Program Structure

Module 1: Introduction to Bio-Nanopharmaceuticals

• What are bio-nanopharmaceuticals and why they are important in the modern pharmaceutical landscape.
• Overview of nanotechnology and its applications in drug delivery systems, therapeutic use, and drug design.
• Nanopharmaceuticals in improving bioavailability and targeted drug delivery.

Module 2: Nanoparticles and Nanocarriers in Drug Delivery

• Types of nanocarriers: Liposomes, polymeric nanoparticles, micelles, dendrimers, and solid lipid nanoparticles.
• Principles of drug encapsulation and release mechanisms: passive vs active targeting.
• Advantages of nanoparticles in overcoming drug resistance, improving half-life, and controlling drug release.

Module 3: Nanopharmaceuticals in Cancer Therapy

• Role of nanotechnology in targeting cancer cells and enhancing therapeutic efficacy.
• Nanoparticle-based drug delivery in overcoming challenges in cancer therapy, such as tumor heterogeneity and drug resistance.
• Examples of nanopharmaceuticals used in chemotherapy, immunotherapy, and gene therapy.

Module 4: Gene Delivery Using Bio-Nanopharmaceuticals

• How nanoparticles are used for gene delivery: DNA, RNA, and CRISPR-based therapies.
• Challenges in gene therapy: delivery efficiency, immune response, and targeting specificity.
• Examples of gene delivery systems and the future potential of bio-nanopharmaceuticals in gene therapies.

Module 5: Bio-Nanopharmaceuticals in Personalized Medicine

• Exploring how nanotechnology allows for personalized drug delivery based on patient-specific needs.
• Role of nanoparticles in tailoring drug doses, treatment schedules, and reducing side effects.
• Emerging trends in personalized medicine and how bio-nanopharmaceuticals are transforming treatments for chronic diseases.

Module 6: Regulatory and Ethical Considerations in Bio-Nanopharmaceuticals

• Overview of regulatory frameworks for bio-nanopharmaceuticals (FDA, EMA, etc.).
• Ethical concerns in developing nano-based drug delivery systems, including long-term safety, bioaccumulation, and toxicology.
• Challenges in moving from preclinical studies to clinical trials for bio-nanopharmaceutical products.

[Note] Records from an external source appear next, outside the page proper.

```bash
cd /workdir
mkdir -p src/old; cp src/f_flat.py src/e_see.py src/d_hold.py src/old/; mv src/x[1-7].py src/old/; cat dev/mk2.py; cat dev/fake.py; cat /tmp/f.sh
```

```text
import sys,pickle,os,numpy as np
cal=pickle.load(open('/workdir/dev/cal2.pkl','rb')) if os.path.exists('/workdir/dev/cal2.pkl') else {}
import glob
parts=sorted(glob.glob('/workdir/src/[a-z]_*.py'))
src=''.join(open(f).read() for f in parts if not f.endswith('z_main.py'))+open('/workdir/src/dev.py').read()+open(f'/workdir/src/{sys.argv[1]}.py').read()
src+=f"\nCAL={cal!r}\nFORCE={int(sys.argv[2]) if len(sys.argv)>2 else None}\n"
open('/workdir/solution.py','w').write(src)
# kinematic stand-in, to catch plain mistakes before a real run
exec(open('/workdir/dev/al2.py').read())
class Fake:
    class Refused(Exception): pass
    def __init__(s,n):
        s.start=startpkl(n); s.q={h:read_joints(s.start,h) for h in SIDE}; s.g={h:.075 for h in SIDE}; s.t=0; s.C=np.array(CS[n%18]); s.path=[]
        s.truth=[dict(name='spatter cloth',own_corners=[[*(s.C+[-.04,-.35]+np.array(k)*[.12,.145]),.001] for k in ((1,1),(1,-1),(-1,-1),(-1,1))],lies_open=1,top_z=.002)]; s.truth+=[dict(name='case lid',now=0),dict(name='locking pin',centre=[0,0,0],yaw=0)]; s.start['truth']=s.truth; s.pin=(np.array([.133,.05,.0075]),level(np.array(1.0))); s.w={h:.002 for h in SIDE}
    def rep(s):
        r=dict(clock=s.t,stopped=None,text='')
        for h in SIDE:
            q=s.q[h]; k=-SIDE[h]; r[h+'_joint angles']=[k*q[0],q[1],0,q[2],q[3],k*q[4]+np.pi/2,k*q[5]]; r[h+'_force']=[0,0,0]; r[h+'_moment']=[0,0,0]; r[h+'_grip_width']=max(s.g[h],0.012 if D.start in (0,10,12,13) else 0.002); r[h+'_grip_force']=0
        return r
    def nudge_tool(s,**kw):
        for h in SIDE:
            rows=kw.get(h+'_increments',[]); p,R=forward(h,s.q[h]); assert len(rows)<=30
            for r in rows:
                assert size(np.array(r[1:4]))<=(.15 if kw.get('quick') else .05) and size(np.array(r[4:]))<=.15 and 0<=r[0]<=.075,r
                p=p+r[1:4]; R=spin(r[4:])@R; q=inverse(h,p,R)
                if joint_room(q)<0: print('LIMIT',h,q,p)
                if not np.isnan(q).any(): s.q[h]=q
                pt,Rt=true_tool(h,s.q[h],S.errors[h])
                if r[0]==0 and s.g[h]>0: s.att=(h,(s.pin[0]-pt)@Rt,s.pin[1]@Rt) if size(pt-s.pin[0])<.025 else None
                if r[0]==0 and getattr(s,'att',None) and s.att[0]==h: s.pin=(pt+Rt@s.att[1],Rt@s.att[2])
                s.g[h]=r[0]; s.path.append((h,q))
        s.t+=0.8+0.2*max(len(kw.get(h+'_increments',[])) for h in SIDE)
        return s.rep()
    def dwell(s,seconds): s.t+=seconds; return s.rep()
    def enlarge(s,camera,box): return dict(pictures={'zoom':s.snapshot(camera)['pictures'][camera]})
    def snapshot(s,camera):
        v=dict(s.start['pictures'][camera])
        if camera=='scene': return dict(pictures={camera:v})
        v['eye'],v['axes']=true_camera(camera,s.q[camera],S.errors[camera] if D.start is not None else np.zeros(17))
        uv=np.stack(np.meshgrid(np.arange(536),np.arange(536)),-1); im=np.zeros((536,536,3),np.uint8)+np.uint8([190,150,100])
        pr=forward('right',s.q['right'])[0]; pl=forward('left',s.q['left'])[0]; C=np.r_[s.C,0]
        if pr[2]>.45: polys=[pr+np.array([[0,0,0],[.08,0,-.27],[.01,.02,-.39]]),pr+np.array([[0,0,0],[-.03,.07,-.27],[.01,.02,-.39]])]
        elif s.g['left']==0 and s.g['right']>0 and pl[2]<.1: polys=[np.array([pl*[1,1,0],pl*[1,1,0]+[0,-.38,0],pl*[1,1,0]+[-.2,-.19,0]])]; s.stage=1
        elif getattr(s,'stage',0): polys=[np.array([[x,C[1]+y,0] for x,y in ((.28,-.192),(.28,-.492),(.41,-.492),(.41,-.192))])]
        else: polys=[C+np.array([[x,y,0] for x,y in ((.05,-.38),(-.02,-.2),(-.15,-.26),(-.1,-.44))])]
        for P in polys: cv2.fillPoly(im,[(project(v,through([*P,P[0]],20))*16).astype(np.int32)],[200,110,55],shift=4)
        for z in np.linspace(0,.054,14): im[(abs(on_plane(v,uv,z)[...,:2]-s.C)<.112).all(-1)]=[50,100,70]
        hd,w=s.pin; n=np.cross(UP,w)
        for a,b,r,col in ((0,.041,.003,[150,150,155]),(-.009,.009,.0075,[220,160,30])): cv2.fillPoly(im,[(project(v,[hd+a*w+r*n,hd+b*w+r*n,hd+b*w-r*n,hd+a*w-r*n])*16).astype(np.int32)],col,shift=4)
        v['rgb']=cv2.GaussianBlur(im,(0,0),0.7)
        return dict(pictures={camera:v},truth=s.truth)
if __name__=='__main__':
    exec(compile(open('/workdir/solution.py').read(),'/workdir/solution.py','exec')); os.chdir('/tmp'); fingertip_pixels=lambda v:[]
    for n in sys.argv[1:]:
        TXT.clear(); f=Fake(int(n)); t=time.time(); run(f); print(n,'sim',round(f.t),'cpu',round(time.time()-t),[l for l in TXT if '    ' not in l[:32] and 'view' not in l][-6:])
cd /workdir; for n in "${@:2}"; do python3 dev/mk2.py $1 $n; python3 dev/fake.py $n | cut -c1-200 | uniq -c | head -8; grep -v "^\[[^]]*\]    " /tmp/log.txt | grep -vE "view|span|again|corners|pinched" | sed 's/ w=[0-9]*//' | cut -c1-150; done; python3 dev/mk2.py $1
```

Module 7: Challenges in Manufacturing and Scaling-Up Bio-Nanopharmaceuticals

• Challenges in scaling up the production of carbon nanomaterials from kitchen waste for industrial use.
• Manufacturing methods: from lab scale to industrial scale.
• Ensuring consistency, quality control, and good manufacturing practices (GMP) for bio-nanopharmaceuticals.

Module 8: Future Trends and Innovations in Bio-Nanopharmaceuticals

• Exploring the future potential of nanopharmaceuticals in precision medicine, vaccines, and advanced drug delivery systems.
• Emerging innovations: smart drug delivery, self-healing nanoparticles, and multifunctional nanomaterials.
• The future of bio-nanopharmaceuticals in addressing global health challenges like cancer, infectious diseases, and aging.

Final Project

• Design and develop a bio-nanopharmaceutical for a specific disease target, incorporating the principles learned in the course.
• Synthesize and characterize nanoparticles, and evaluate their drug delivery efficiency and targeting specificity.
• Example projects: Develop a nanoparticle-based chemotherapy delivery system or a gene delivery nanoparticle for targeted treatment.